There is no paradox. If you don't abide by the obligations of the contract, you don't receive the benefits of the contract.
When the Western Allies wrote the Basic Law of Germany in the wake of the Second World War, they recognised this and included provisions allowing political entities that were fundamentally opposed to democratic governance to be dismantled and blocked from ever forming again, and also, I believe, further entrenched a provision that violent resistance against groups seeking to end democracy could not be criminalised. The Sozialistische Reichspartei Deutschlands and Kommunistische Partei Deutschlands are illegal under this provision; the Nationaldemokratische Partei Deutschlands (officially Die Helmat) cannot receive public financing for some time; it is possible the Alternative für Deutschland will also be banned. (Other groups have been banned under different provisions applicable to organisations that are not political parties.)
Liberal democracy is a contract. All participants agree to uphold its basic principles and in return are permitted to participate in it; those that do not must be barred from participation in it.
I think you're absolutely right that the "contract" framing is clearer and more intuitive than the "paradox" framing. But I'd argue these are just two different conceptual angles on the same underlying moral principle: that tolerance is conditional, not absolute, and loses its meaning when extended to those who would destroy the conditions that make tolerance possible.

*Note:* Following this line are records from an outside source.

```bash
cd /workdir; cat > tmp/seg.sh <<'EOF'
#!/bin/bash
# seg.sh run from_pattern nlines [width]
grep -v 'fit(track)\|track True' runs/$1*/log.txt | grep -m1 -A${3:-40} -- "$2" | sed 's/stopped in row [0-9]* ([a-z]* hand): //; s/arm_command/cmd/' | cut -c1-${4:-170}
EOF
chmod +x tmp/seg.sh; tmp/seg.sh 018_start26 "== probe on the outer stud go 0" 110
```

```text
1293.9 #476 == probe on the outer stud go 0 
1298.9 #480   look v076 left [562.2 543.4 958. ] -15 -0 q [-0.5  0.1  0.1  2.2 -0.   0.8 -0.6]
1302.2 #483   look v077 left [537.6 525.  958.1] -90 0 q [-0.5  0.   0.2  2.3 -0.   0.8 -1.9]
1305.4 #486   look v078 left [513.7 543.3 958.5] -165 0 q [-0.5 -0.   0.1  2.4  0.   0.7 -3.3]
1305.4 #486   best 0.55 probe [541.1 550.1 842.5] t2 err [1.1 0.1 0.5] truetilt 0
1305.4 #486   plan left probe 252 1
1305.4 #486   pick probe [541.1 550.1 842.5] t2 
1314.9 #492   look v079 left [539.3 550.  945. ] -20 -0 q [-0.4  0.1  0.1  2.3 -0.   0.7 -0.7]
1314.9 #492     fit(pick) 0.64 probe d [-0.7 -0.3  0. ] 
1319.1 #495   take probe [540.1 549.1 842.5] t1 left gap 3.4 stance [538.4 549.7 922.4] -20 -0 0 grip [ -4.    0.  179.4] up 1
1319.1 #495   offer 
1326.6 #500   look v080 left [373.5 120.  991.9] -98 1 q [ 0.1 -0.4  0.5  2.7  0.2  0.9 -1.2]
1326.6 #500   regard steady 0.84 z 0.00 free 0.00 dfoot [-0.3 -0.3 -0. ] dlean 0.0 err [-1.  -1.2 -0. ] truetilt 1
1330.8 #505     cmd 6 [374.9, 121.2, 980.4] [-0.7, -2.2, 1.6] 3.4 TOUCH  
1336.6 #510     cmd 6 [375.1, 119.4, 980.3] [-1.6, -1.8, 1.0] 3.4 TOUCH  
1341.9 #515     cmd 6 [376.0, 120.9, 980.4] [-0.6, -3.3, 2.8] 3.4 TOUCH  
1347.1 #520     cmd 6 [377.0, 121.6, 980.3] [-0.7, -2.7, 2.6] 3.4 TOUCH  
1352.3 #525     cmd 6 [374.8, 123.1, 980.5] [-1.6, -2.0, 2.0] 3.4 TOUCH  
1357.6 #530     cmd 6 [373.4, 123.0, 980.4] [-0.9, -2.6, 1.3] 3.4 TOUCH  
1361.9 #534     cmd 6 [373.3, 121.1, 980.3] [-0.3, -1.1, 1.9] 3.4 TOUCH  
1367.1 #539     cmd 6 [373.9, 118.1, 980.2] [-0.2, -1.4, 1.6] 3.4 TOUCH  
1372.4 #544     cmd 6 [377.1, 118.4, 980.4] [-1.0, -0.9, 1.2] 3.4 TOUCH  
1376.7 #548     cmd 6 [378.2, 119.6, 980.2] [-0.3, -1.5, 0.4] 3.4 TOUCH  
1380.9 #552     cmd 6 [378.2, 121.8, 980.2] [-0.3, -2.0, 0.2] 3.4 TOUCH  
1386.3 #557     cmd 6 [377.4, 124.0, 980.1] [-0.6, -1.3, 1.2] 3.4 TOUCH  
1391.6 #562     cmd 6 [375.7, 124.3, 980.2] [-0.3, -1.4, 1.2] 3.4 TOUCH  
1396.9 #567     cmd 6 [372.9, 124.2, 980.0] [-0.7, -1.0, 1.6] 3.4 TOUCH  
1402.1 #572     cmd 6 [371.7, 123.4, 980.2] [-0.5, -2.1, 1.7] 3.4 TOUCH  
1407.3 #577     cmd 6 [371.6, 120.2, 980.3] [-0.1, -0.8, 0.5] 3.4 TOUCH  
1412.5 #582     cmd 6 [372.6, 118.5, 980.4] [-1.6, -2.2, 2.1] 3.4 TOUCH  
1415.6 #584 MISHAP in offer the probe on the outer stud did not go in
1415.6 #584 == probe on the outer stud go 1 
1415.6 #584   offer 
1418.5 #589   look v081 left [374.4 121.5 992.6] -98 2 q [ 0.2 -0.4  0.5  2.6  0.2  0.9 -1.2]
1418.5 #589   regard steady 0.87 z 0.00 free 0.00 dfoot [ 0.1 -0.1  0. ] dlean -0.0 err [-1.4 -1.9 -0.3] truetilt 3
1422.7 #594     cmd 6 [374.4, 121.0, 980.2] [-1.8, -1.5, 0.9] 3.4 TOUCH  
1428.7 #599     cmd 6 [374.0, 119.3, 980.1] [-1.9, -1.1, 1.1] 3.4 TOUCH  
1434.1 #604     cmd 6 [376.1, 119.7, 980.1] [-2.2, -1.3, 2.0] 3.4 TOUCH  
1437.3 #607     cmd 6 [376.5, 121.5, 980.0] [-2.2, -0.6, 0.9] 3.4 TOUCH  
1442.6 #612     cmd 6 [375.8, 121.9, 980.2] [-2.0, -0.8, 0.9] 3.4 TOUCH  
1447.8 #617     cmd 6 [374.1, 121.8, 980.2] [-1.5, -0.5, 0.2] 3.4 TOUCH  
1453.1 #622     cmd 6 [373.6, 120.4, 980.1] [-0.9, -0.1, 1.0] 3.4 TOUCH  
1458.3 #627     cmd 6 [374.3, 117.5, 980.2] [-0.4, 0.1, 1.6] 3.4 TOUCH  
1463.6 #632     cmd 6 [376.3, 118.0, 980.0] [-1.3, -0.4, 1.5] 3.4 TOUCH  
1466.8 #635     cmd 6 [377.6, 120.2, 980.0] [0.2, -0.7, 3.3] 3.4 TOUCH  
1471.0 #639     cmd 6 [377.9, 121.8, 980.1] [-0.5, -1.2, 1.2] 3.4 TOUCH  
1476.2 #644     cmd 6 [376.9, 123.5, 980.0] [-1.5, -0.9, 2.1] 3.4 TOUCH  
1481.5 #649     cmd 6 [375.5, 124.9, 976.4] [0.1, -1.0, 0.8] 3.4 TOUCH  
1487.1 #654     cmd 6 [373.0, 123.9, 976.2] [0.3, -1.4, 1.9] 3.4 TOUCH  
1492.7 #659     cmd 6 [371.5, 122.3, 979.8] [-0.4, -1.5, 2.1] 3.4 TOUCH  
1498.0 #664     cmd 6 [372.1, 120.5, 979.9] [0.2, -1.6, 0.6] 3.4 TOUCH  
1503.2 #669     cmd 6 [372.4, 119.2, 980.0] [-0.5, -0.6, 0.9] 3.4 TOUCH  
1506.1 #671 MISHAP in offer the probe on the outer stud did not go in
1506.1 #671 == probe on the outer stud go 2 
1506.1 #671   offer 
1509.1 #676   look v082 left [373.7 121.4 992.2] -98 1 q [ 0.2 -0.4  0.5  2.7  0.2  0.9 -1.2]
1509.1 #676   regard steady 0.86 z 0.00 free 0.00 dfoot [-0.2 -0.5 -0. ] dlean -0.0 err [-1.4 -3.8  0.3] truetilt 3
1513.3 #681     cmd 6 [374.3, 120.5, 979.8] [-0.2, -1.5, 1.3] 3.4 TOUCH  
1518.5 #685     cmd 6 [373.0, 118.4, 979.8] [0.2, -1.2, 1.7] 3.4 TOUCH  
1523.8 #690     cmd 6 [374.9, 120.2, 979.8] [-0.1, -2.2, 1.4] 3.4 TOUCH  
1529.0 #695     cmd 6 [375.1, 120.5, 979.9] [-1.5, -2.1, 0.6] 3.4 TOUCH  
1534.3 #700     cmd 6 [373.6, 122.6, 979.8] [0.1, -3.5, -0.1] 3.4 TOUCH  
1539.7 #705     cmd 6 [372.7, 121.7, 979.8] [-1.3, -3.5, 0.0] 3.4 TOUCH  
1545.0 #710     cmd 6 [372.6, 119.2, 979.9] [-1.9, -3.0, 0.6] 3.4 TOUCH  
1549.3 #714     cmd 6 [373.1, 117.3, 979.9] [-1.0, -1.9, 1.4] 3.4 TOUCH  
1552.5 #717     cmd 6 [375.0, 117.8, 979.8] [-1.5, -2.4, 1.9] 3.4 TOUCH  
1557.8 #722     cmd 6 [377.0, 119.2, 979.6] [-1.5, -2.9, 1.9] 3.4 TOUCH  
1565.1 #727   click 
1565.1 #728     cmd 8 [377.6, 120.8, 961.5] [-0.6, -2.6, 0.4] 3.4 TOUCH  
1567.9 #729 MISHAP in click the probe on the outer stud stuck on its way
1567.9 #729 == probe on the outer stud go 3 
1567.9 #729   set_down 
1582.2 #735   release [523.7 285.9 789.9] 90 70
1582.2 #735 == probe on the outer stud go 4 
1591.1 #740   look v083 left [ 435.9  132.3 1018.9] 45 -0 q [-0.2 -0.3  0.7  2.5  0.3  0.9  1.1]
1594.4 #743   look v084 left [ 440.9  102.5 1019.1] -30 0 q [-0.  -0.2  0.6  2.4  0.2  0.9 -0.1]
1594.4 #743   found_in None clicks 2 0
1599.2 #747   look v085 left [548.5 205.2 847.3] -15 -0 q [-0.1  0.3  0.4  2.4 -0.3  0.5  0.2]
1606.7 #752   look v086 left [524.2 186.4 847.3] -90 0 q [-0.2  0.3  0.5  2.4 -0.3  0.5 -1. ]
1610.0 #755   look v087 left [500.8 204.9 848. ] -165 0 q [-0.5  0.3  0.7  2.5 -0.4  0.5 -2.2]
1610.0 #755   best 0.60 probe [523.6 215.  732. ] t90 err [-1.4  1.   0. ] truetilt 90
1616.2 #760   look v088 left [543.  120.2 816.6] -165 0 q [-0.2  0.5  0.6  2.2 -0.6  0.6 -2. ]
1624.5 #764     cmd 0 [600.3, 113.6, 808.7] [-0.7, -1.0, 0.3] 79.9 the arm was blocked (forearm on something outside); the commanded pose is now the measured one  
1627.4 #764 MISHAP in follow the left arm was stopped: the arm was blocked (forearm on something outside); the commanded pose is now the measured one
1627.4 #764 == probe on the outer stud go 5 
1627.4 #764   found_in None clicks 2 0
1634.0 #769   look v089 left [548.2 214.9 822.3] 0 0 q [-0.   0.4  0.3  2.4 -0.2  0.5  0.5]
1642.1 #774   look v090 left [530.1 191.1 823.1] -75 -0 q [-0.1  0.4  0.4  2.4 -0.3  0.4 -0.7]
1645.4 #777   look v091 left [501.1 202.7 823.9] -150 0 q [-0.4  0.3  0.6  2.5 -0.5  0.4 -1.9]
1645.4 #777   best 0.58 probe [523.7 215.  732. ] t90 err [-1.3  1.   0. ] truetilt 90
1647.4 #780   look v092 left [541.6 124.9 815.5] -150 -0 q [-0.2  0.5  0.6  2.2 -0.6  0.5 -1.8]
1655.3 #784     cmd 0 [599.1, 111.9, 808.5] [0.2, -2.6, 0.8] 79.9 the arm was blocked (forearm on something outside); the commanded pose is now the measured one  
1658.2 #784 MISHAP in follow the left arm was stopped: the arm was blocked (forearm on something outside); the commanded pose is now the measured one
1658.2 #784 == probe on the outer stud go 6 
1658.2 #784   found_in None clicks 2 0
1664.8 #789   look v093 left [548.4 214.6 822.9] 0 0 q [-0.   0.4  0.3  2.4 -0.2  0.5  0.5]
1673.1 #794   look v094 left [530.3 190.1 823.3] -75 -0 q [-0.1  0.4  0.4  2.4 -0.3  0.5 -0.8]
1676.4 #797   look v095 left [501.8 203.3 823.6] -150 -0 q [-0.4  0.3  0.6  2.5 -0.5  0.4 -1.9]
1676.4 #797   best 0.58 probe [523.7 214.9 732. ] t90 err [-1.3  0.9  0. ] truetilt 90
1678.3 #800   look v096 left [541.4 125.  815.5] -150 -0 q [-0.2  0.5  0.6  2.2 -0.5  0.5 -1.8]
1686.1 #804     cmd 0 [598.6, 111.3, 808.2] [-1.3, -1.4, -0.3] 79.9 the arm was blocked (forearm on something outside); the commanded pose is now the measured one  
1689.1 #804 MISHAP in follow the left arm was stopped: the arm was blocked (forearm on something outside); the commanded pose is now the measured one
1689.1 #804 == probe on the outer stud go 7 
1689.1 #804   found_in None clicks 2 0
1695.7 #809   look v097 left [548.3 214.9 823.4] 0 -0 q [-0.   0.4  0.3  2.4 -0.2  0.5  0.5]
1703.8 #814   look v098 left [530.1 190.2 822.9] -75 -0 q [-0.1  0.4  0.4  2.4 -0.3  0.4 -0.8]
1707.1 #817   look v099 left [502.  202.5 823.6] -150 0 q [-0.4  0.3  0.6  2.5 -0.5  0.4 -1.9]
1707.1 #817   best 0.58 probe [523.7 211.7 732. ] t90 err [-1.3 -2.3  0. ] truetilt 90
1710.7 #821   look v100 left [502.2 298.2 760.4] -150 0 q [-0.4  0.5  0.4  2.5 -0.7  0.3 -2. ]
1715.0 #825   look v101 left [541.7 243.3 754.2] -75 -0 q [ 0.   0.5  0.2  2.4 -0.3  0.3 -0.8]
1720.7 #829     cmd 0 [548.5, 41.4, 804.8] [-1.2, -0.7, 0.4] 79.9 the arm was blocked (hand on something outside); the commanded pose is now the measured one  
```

The paradox lens focuses on the logical contradiction - unlimited tolerance leads to tolerance's own destruction. The contract lens focuses on reciprocal obligations - tolerance is something you earn through tolerant behavior toward others
I agree that they can be seen as two framings of the same underlying moral principle. I personally prefer the contractual framing because it is clearer, more intuitive, and, I find, easier to defend than the paradox framing on its own merits without delving into an exploration of the underlying moral framework to explain the paradox. A bad-faith actor can more easily exploit "tolerance is a paradox" to argue that tolerance is bullshit than they can the contractual framing (though in that case the argument would be "well I never signed this contract" to which the answer is "you benefit from it by living in society", which is to me in essence the same reason why treason is criminal even if you're only bound by laws on treason by dint of having been born with some citizenship, rather than its being yours by choice).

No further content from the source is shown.